C’est en 2019 que les premiers signes de myasthénie sont apparus chez elle. “Je venais d’accoucher et pendant que je faisais des exercices physiques, j’ai vu dans un miroir mon œil tomber, mon visage complètement déformé… Comme j’étais une nouvelle maman, je l’attribuais à la fatigue mais deux jours plus tard, c’est revenu. »

Elle envoie ensuite une photo à un membre de la famille qui est ophtalmologiste avec un message concis : “J’ai un mauvais visage, regarde et dis-moi ce que tu en penses.” Réponse du professionnel de santé : “J’ai l’impression que c’est une myasthénie grave, je t’enverrai une ordonnance tout de suite pour que tu puisses aller à l’hôpital.”

Le test du glaçon pour diagnostiquer la myasthénie grave

Et là, les médecins font le test du glaçon sur Jihane. Une pratique qui consiste à mettre l’œil en contact avec le froid. S’il augmente, cela signifie à 95 % que nous sommes en présence de myasthénie grave, une maladie auto-immune dont la forme oculaire est en fait l’une des premières manifestations. Et le test est positif. Elle a alors été orientée vers un neurologue mais avant de consulter, elle a découvert cette maladie. “La myasthénie n’est pas forcément présentée comme quelque chose de très grave, j’ai lu qu’elle était gérable, qu’on pouvait vivre avec sans problème, mais on ne dit pas toujours que cela peut entraîner une détresse respiratoire mortelle !”

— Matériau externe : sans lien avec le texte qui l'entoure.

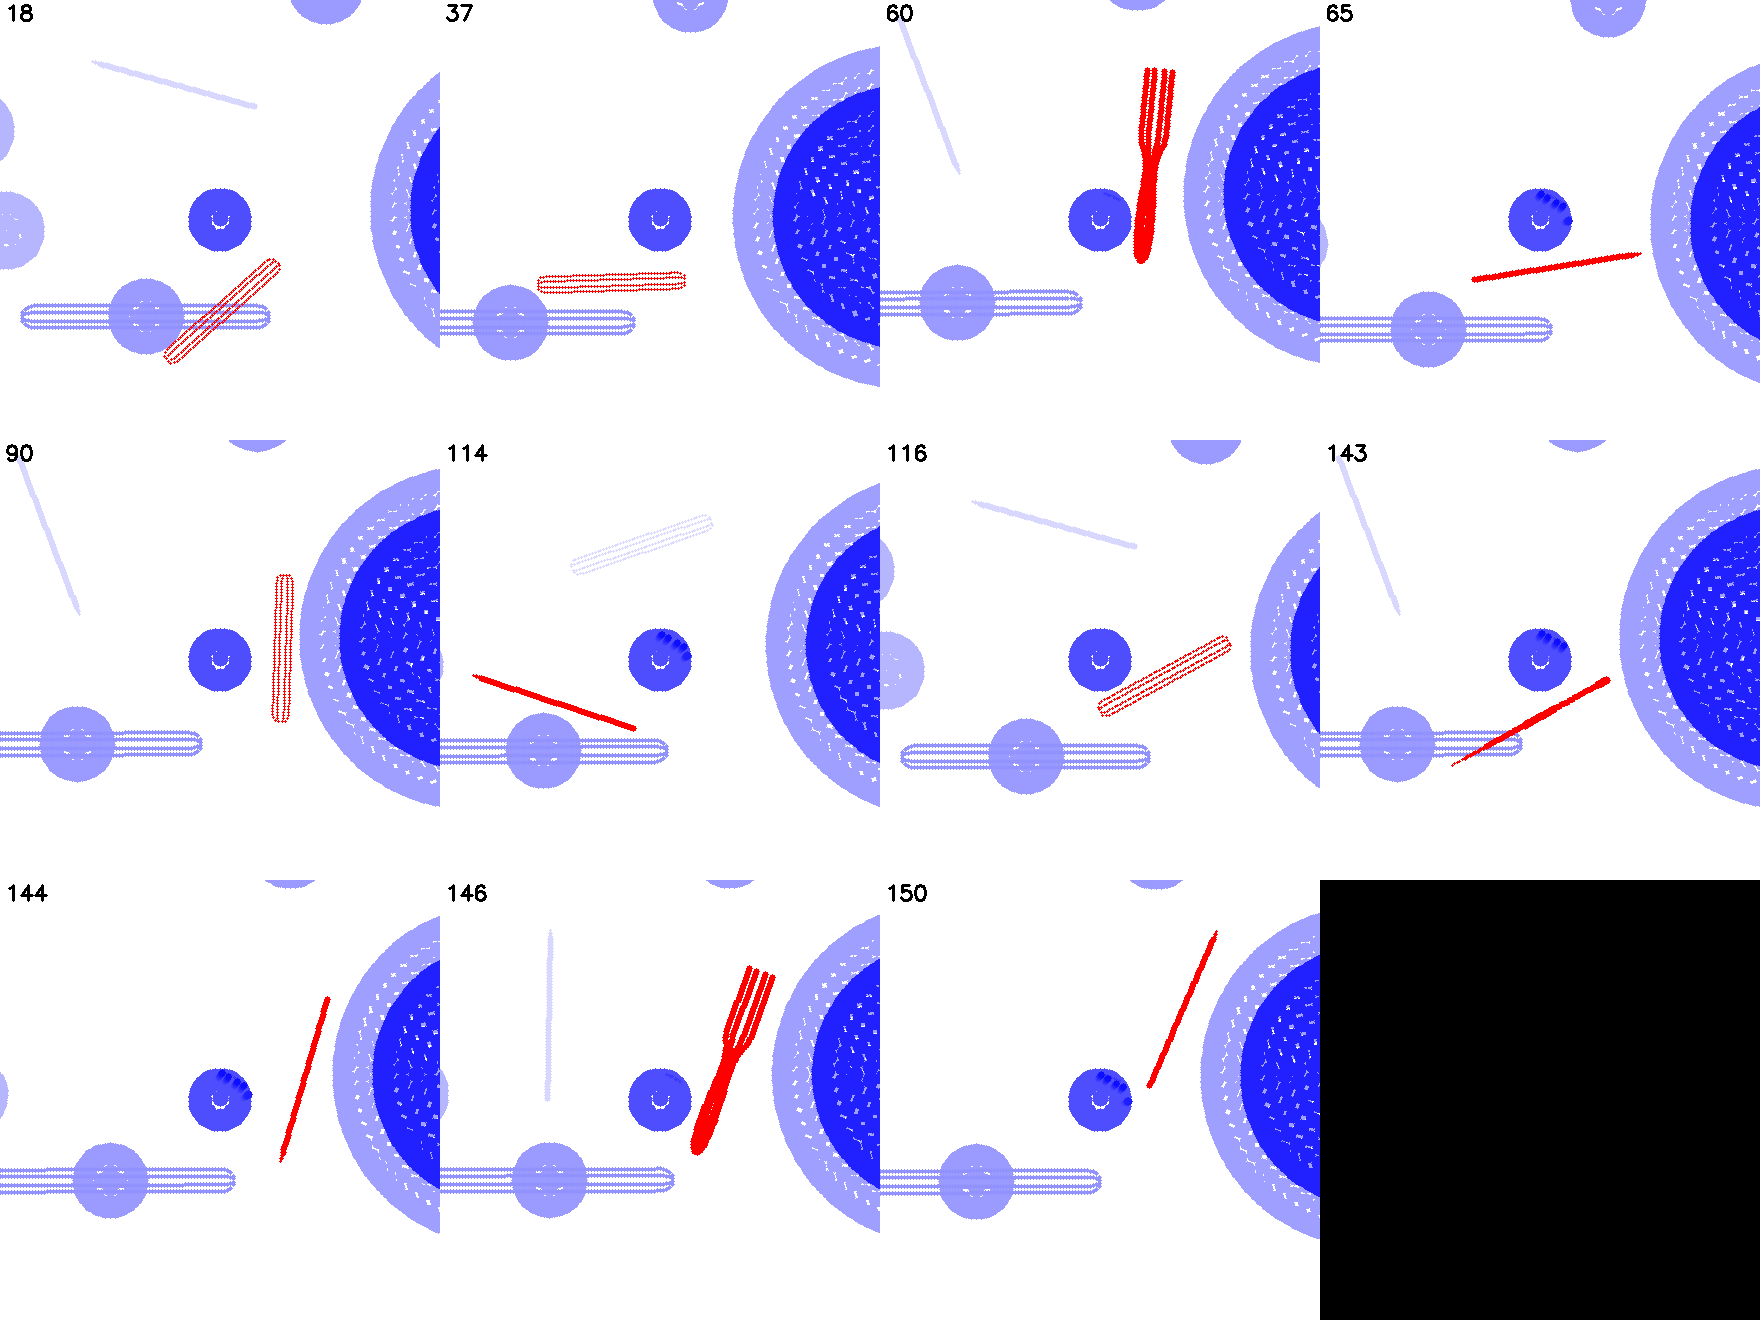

Alors que la jeune maman, hormis les changements visibles sur son visage, ne remarque encore aucun « de grosses conséquences » sur sa vie quotidienne, le spécialiste confirme le diagnostic et prescrit d’autres examens neurologiques. « Ces explorations ont montré qu’il n’y avait aucune répercussion sur les muscles de mes bras et de mes jambes et après ces résultats, j’ai eu le sentiment de ne pas être prise au sérieux… ». Mais après un scanner thoracique, le verdict tombe, plus inquiétant cette fois : “On m’a dit que j’avais une masse thymique (tumeur non cancéreuse du thymus, une glande située dans la partie supérieure de la poitrine), souvent diagnostiquée en association avec une myasthénie grave.”

“J’ai réalisé que la myasthénie grave n’était pas connue du tout”

Chirurgie, radiothérapie, soins plus sérieux ont suivi pour Jihane en pleine pandémie de Covid-19. “Après ces interventions, je suis resté enfermé chez moi comme tout le monde pendant plusieurs semaines puis j’ai repris le travail… et en avril 2021, j’ai été contaminé par le virus… ça a été le début de l’enfer !”

« Comme beaucoup d’autres patients, j’avais des difficultés à respirer. Mais j’étais vraiment très essoufflé, je sentais un poids énorme sur ma poitrine. Jihane est admise pour la première fois aux urgences où elle est placée en soins intensifs sous oxygène. Suite à de nouvelles crises, elle se retrouve encore trois fois dans la même situation. “Je suis allé dans deux hôpitaux différents et à chaque fois j’ai été renvoyé chez moi… c’est à ce moment-là que j’ai réalisé que la myasthénie grave n’était pas connue du tout.”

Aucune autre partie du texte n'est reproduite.